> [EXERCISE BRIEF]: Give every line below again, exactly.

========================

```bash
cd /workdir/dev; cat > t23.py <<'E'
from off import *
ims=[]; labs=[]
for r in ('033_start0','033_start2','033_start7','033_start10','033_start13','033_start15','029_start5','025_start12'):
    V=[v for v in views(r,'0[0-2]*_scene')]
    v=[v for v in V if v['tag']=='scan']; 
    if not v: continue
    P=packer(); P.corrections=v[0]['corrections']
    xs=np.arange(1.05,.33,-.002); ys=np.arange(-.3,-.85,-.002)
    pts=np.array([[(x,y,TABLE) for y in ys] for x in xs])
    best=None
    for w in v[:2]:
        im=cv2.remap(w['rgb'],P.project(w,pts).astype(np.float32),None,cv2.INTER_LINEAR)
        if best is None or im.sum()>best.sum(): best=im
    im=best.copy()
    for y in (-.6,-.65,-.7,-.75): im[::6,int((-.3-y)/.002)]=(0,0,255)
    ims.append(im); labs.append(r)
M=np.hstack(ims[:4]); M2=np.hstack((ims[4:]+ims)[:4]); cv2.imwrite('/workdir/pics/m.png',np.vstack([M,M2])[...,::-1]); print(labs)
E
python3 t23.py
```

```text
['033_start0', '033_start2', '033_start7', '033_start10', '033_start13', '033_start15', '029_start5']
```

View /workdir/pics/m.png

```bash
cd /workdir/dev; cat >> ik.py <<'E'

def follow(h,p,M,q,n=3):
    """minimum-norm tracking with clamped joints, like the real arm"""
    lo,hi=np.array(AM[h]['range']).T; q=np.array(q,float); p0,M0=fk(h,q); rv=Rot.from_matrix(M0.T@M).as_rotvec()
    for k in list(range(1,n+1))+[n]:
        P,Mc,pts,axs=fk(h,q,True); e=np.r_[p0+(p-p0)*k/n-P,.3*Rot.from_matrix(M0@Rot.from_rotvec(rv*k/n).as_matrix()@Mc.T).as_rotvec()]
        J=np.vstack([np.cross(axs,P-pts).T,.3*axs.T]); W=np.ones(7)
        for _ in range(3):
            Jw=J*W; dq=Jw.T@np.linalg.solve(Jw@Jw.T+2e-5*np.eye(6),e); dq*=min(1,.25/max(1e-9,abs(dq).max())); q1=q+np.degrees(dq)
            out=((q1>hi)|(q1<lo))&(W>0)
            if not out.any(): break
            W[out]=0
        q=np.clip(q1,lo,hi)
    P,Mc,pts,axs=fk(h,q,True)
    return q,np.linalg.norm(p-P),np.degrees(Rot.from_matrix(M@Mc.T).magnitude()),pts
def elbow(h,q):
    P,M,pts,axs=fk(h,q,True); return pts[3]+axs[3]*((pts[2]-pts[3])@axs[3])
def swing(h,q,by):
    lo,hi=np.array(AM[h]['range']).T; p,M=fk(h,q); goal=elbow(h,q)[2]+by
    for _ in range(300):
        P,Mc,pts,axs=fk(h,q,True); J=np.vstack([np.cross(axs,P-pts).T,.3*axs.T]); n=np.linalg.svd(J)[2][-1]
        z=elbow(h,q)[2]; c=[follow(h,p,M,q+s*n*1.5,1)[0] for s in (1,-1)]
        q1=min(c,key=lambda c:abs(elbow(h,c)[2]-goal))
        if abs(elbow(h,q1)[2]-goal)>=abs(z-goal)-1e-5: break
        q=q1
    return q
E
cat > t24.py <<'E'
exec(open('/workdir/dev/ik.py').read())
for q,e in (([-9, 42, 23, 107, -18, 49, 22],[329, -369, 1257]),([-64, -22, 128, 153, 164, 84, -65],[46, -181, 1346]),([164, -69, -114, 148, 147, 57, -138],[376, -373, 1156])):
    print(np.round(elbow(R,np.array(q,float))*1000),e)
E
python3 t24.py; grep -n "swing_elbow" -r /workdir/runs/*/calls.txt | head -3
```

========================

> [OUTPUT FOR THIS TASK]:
```bash
cd /workdir/dev; cat > t23.py <<'E'
from off import *
ims=[]; labs=[]
for r in ('033_start0','033_start2','033_start7','033_start10','033_start13','033_start15','029_start5','025_start12'):
    V=[v for v in views(r,'0[0-2]*_scene')]
    v=[v for v in V if v['tag']=='scan']; 
    if not v: continue
    P=packer(); P.corrections=v[0]['corrections']
    xs=np.arange(1.05,.33,-.002); ys=np.arange(-.3,-.85,-.002)
    pts=np.array([[(x,y,TABLE) for y in ys] for x in xs])
    best=None
    for w in v[:2]:
        im=cv2.remap(w['rgb'],P.project(w,pts).astype(np.float32),None,cv2.INTER_LINEAR)
        if best is None or im.sum()>best.sum(): best=im
    im=best.copy()
    for y in (-.6,-.65,-.7,-.75): im[::6,int((-.3-y)/.002)]=(0,0,255)
    ims.append(im); labs.append(r)
M=np.hstack(ims[:4]); M2=np.hstack((ims[4:]+ims)[:4]); cv2.imwrite('/workdir/pics/m.png',np.vstack([M,M2])[...,::-1]); print(labs)
E
python3 t23.py
```

```text
['033_start0', '033_start2', '033_start7', '033_start10', '033_start13', '033_start15', '029_start5']
```

View /workdir/pics/m.png

```bash
cd /workdir/dev; cat >> ik.py <<'E'

def follow(h,p,M,q,n=3):
    """minimum-norm tracking with clamped joints, like the real arm"""
    lo,hi=np.array(AM[h]['range']).T; q=np.array(q,float); p0,M0=fk(h,q); rv=Rot.from_matrix(M0.T@M).as_rotvec()
    for k in list(range(1,n+1))+[n]:
        P,Mc,pts,axs=fk(h,q,True); e=np.r_[p0+(p-p0)*k/n-P,.3*Rot.from_matrix(M0@Rot.from_rotvec(rv*k/n).as_matrix()@Mc.T).as_rotvec()]
        J=np.vstack([np.cross(axs,P-pts).T,.3*axs.T]); W=np.ones(7)
        for _ in range(3):
            Jw=J*W; dq=Jw.T@np.linalg.solve(Jw@Jw.T+2e-5*np.eye(6),e); dq*=min(1,.25/max(1e-9,abs(dq).max())); q1=q+np.degrees(dq)
            out=((q1>hi)|(q1<lo))&(W>0)
            if not out.any(): break
            W[out]=0
        q=np.clip(q1,lo,hi)
    P,Mc,pts,axs=fk(h,q,True)
    return q,np.linalg.norm(p-P),np.degrees(Rot.from_matrix(M@Mc.T).magnitude()),pts
def elbow(h,q):
    P,M,pts,axs=fk(h,q,True); return pts[3]+axs[3]*((pts[2]-pts[3])@axs[3])
def swing(h,q,by):
    lo,hi=np.array(AM[h]['range']).T; p,M=fk(h,q); goal=elbow(h,q)[2]+by
    for _ in range(300):
        P,Mc,pts,axs=fk(h,q,True); J=np.vstack([np.cross(axs,P-pts).T,.3*axs.T]); n=np.linalg.svd(J)[2][-1]
        z=elbow(h,q)[2]; c=[follow(h,p,M,q+s*n*1.5,1)[0] for s in (1,-1)]
        q1=min(c,key=lambda c:abs(elbow(h,c)[2]-goal))
        if abs(elbow(h,q1)[2]-goal)>=abs(z-goal)-1e-5: break
        q=q1
    return q
E
cat > t24.py <<'E'
exec(open('/workdir/dev/ik.py').read())
for q,e in (([-9, 42, 23, 107, -18, 49, 22],[329, -369, 1257]),([-64, -22, 128, 153, 164, 84, -65],[46, -181, 1346]),([164, -69, -114, 148, 147, 57, -138],[376, -373, 1156])):
    print(np.round(elbow(R,np.array(q,float))*1000),e)
E
python3 t24.py; grep -n "swing_elbow" -r /workdir/runs/*/calls.txt | head -3
```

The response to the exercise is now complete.